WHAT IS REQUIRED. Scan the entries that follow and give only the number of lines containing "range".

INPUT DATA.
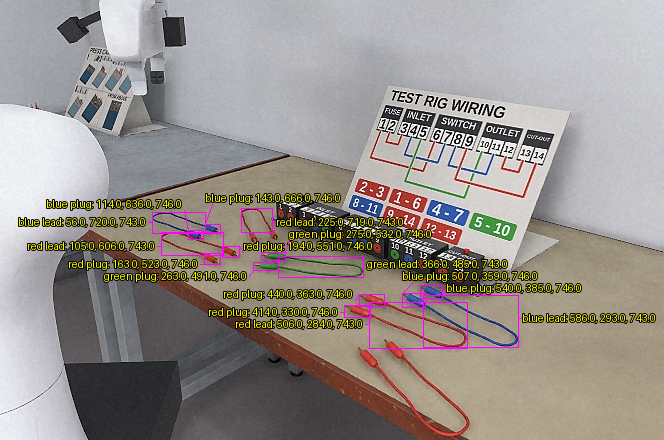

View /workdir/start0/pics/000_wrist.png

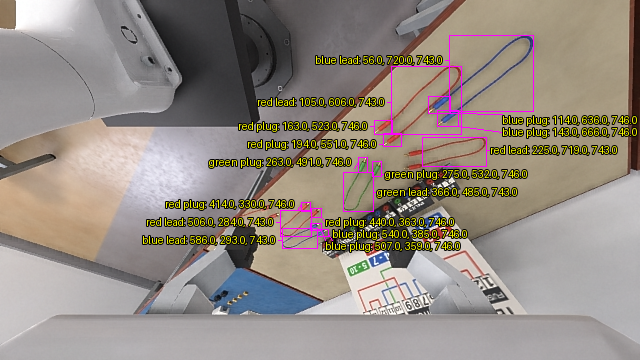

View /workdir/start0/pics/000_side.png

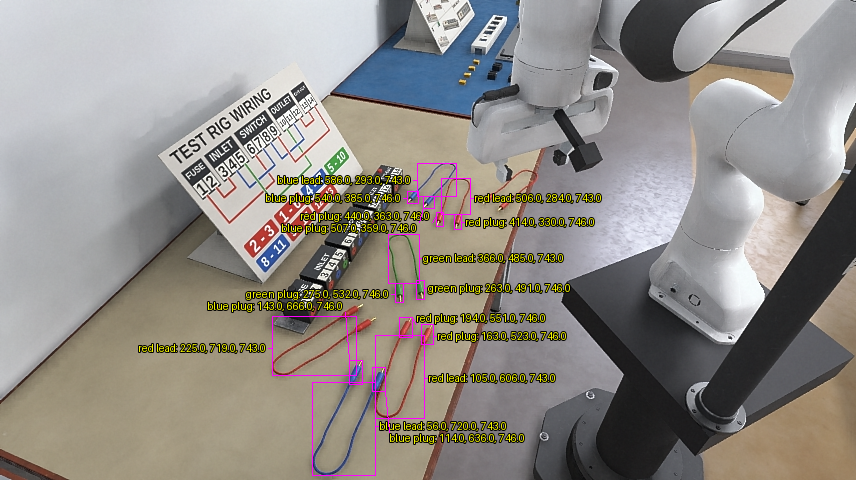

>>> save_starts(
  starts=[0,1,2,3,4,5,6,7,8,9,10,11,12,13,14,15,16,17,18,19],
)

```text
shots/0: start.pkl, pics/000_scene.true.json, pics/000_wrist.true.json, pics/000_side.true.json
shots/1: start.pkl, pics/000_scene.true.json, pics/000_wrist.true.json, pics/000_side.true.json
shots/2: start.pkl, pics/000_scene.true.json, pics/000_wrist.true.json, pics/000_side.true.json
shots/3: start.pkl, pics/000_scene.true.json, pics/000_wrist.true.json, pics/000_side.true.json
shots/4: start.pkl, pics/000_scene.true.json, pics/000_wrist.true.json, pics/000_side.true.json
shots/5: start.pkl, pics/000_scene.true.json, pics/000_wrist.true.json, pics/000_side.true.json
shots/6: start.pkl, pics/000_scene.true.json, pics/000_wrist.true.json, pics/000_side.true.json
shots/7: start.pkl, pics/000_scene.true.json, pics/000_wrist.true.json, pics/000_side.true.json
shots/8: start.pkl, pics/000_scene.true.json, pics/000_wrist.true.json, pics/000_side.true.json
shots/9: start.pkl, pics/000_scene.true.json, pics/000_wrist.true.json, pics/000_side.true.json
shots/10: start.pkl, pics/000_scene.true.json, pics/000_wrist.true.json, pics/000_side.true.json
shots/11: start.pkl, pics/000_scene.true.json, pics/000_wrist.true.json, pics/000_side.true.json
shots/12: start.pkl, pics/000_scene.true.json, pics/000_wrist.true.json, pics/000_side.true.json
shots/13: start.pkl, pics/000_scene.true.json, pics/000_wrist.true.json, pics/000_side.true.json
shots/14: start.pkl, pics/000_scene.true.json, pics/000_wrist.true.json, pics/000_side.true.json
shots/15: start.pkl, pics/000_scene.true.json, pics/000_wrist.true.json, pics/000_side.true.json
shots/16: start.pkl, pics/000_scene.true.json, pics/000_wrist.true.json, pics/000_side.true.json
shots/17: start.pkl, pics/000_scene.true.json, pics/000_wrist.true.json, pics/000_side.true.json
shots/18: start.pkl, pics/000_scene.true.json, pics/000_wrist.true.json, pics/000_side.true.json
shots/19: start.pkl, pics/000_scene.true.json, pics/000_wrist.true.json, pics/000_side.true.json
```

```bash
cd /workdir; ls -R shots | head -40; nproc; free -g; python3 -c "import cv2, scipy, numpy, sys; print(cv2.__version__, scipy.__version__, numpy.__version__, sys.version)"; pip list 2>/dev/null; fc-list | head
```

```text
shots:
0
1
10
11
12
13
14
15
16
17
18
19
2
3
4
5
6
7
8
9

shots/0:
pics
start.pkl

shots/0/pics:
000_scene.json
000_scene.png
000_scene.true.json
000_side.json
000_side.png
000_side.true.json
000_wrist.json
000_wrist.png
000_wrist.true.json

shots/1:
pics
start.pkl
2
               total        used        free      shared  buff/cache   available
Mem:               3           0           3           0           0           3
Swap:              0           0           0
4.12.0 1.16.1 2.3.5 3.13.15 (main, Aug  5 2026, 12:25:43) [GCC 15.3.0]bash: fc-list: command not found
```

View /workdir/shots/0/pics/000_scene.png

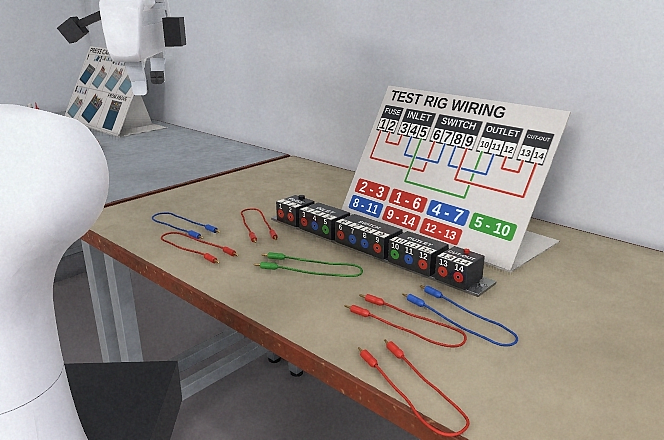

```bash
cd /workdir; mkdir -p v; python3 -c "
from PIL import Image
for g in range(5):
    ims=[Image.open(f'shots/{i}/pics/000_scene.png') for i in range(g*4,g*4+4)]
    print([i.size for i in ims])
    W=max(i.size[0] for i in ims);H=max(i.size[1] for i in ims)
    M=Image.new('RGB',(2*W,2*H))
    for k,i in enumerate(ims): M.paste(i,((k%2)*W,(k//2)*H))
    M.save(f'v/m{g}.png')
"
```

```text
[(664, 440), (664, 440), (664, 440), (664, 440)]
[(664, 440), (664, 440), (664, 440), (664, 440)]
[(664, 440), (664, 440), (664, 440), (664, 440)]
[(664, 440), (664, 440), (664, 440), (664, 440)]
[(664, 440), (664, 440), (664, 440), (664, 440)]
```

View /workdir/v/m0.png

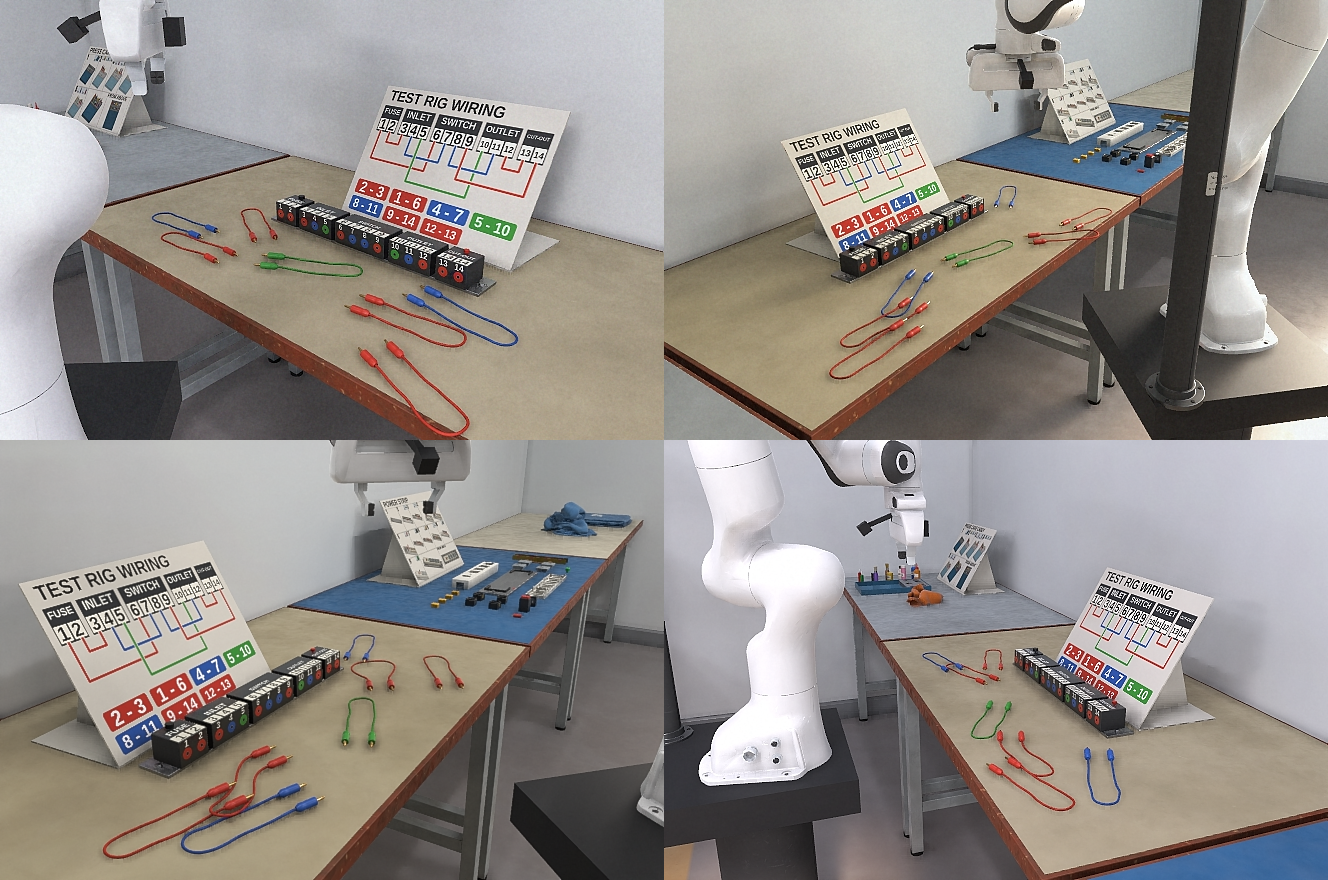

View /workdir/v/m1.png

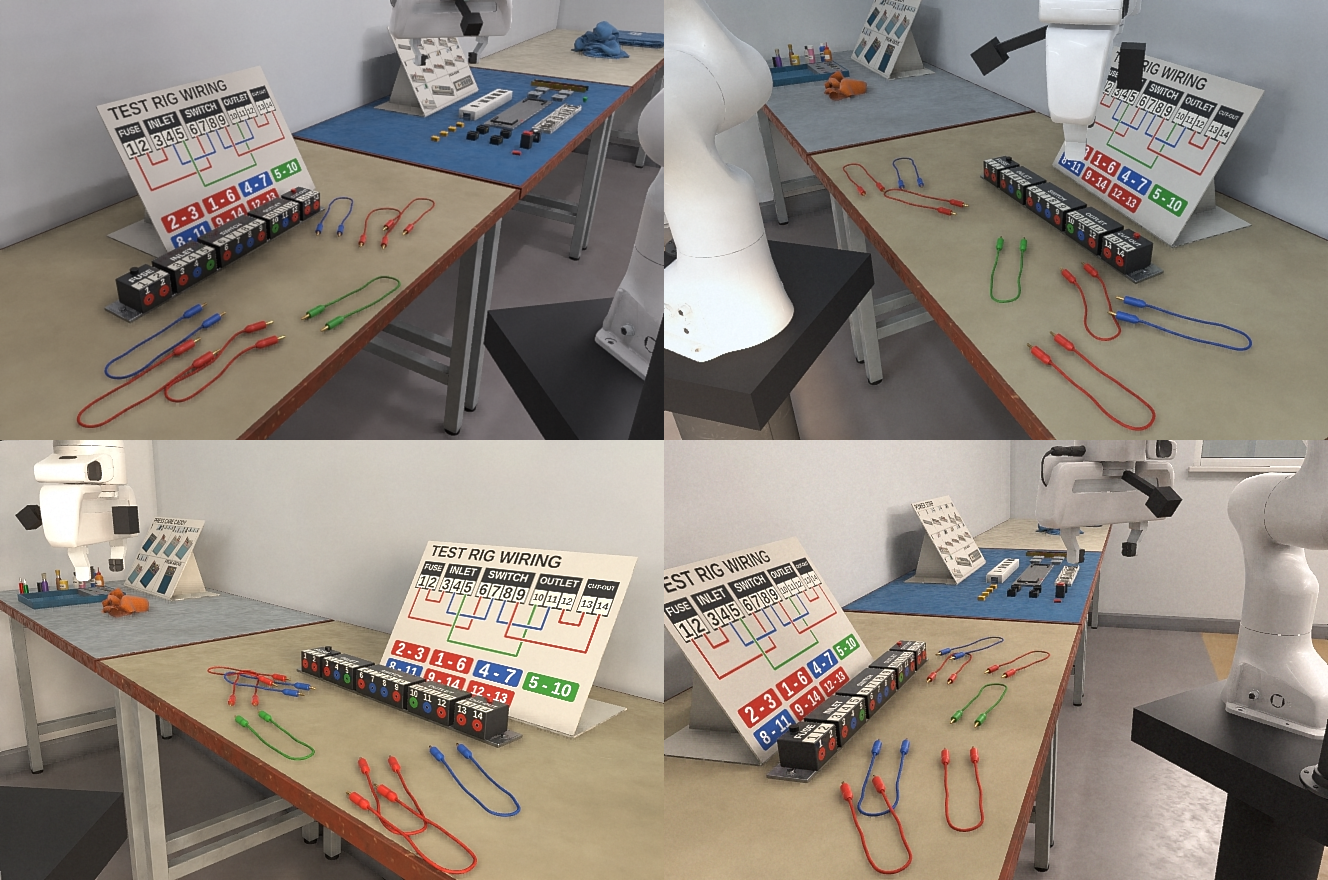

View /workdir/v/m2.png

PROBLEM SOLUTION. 2